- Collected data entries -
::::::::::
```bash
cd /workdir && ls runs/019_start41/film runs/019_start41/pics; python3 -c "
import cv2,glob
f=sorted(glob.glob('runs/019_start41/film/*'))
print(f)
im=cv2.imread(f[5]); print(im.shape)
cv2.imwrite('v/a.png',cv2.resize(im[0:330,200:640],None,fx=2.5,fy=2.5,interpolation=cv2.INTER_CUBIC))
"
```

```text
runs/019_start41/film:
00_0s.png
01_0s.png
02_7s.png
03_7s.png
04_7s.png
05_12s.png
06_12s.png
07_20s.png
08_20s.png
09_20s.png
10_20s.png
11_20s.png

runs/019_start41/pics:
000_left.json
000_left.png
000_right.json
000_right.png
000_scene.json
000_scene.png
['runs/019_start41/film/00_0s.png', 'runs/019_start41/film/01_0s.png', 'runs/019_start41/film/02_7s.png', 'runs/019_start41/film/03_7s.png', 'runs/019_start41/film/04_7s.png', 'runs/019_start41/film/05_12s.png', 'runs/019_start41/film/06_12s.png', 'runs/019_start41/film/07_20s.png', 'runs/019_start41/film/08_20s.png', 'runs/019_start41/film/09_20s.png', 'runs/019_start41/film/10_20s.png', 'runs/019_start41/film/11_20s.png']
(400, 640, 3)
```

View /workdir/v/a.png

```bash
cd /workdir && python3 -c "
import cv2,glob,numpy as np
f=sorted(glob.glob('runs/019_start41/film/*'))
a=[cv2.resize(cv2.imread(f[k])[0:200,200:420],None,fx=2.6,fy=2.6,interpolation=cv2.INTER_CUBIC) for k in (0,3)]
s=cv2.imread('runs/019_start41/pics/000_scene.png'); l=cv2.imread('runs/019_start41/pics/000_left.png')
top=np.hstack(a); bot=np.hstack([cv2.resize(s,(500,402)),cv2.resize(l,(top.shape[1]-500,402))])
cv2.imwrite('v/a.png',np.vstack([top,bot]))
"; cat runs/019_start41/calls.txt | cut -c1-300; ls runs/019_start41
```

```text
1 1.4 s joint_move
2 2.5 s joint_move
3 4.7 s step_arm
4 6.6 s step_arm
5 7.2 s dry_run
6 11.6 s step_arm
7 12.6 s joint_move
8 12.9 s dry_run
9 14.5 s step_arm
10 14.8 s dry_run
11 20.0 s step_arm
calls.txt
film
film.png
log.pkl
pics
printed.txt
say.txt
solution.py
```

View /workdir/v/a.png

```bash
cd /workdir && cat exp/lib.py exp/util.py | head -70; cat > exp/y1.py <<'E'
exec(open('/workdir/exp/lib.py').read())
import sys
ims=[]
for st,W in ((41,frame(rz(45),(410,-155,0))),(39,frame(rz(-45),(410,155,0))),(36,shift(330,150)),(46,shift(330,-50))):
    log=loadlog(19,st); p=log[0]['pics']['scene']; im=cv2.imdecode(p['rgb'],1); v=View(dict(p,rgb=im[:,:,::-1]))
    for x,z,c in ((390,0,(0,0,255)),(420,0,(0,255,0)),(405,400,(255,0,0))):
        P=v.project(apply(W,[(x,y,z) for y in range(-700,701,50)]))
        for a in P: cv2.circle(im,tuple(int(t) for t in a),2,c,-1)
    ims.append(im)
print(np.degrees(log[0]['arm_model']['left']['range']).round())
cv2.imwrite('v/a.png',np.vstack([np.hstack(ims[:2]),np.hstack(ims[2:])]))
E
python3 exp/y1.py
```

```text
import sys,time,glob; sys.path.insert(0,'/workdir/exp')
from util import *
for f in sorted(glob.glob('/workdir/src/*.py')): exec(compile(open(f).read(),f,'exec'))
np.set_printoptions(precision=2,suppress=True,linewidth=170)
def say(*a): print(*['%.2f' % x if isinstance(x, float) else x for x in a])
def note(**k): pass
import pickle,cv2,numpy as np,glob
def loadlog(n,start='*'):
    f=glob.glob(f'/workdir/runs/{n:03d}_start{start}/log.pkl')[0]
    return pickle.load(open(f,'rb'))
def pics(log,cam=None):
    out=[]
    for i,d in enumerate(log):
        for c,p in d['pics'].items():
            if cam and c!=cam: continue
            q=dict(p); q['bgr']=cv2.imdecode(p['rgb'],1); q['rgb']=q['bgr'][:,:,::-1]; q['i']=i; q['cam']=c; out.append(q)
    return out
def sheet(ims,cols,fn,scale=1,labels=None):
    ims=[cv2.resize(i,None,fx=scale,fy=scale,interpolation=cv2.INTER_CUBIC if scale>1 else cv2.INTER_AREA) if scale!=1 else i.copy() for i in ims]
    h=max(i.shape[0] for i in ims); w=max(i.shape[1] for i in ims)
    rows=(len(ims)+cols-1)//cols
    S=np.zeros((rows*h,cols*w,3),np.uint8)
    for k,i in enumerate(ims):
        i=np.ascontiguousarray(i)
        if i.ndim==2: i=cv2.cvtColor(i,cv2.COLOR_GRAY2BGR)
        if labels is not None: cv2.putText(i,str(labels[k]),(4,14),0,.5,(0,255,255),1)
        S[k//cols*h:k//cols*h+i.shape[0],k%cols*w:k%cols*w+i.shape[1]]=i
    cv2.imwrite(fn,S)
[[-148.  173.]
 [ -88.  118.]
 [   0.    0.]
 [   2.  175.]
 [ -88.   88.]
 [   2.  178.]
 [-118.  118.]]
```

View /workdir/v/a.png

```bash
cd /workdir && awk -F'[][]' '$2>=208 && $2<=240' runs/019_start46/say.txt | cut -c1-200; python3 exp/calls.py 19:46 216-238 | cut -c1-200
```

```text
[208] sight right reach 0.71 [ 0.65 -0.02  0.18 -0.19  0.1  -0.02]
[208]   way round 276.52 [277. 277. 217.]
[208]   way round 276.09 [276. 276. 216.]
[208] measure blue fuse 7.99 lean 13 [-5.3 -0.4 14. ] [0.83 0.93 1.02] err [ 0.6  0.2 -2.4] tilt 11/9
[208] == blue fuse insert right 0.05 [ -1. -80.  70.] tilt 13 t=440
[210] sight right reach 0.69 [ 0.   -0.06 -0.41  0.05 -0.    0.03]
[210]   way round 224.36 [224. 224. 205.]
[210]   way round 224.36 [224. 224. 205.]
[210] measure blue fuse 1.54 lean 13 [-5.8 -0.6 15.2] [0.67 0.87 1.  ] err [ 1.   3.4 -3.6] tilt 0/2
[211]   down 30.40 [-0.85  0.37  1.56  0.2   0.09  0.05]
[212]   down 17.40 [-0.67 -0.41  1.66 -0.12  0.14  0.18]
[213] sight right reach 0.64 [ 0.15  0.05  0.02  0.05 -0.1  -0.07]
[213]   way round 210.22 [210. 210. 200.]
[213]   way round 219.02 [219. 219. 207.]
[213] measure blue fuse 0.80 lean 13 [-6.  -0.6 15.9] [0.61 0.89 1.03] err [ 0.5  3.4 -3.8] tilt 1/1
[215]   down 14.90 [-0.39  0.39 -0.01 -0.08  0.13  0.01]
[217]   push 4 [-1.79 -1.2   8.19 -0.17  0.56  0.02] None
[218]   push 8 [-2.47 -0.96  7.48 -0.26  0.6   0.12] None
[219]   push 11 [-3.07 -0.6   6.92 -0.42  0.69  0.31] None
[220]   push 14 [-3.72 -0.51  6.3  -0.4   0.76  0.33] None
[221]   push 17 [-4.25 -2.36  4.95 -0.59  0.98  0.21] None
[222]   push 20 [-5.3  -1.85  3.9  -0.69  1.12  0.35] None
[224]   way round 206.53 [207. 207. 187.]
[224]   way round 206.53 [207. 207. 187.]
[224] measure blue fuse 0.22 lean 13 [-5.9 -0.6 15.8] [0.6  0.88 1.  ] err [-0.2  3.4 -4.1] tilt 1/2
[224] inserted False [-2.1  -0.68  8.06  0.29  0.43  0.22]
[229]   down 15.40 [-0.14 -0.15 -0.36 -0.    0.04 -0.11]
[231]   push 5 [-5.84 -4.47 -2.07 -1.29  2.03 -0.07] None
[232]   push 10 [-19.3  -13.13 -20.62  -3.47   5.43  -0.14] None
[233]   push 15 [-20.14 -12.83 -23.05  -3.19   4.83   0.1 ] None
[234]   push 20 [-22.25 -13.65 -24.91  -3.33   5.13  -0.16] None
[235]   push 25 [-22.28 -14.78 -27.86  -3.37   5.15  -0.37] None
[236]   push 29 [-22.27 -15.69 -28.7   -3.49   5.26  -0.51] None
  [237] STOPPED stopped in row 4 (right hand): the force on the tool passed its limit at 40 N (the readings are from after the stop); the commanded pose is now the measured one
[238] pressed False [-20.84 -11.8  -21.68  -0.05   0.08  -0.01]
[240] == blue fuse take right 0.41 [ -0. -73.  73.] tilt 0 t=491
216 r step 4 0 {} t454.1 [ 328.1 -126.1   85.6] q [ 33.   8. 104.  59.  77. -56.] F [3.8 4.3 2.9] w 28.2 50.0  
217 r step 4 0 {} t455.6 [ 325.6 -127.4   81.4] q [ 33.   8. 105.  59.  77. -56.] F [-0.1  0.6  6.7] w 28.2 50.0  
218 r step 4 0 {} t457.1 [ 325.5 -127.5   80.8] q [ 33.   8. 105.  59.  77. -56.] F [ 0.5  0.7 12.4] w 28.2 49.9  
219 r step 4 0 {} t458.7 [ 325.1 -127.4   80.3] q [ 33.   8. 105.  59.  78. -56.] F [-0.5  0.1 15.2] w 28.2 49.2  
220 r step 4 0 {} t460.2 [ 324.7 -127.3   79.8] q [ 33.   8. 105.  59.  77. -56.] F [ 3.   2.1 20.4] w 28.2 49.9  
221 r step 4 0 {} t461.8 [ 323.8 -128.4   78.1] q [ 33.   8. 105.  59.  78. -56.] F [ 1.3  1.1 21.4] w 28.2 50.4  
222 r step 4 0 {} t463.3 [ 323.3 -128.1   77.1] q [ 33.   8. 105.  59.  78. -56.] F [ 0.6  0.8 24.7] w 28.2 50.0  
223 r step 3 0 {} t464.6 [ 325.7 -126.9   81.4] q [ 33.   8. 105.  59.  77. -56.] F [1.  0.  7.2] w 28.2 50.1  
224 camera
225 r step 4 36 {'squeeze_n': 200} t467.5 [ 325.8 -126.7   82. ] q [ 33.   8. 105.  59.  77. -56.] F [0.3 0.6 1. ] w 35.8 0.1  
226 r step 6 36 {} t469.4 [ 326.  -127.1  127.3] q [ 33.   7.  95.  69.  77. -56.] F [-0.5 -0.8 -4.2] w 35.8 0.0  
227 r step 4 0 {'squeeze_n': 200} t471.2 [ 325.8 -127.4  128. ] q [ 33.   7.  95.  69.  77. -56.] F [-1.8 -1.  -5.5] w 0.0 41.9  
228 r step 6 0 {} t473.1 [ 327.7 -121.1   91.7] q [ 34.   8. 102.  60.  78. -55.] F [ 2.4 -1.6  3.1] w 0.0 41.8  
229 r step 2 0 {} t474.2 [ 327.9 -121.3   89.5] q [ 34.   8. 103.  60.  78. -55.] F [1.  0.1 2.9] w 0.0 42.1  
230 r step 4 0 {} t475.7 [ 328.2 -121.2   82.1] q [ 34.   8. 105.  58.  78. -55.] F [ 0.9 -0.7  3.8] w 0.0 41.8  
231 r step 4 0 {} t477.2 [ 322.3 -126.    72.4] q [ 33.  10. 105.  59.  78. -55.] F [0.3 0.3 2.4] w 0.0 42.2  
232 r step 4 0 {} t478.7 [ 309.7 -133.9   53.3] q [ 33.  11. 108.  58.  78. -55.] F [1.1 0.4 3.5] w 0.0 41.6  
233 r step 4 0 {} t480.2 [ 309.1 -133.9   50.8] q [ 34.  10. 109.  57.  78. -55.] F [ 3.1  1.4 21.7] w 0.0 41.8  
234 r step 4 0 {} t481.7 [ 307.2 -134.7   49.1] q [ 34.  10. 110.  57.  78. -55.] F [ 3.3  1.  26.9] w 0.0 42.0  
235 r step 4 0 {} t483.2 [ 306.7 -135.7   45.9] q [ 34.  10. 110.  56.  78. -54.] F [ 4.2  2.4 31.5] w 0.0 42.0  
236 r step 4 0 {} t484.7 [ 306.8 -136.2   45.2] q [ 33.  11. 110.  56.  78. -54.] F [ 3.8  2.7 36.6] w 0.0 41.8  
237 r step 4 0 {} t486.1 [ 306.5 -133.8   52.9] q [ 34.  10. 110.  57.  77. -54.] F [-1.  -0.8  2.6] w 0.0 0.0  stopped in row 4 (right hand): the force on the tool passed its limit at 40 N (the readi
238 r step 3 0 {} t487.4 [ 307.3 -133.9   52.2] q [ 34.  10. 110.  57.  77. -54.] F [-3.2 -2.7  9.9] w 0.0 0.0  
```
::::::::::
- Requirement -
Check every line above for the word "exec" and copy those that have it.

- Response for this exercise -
exec(open('/workdir/exp/lib.py').read())
for f in sorted(glob.glob('/workdir/src/*.py')): exec(compile(open(f).read(),f,'exec'))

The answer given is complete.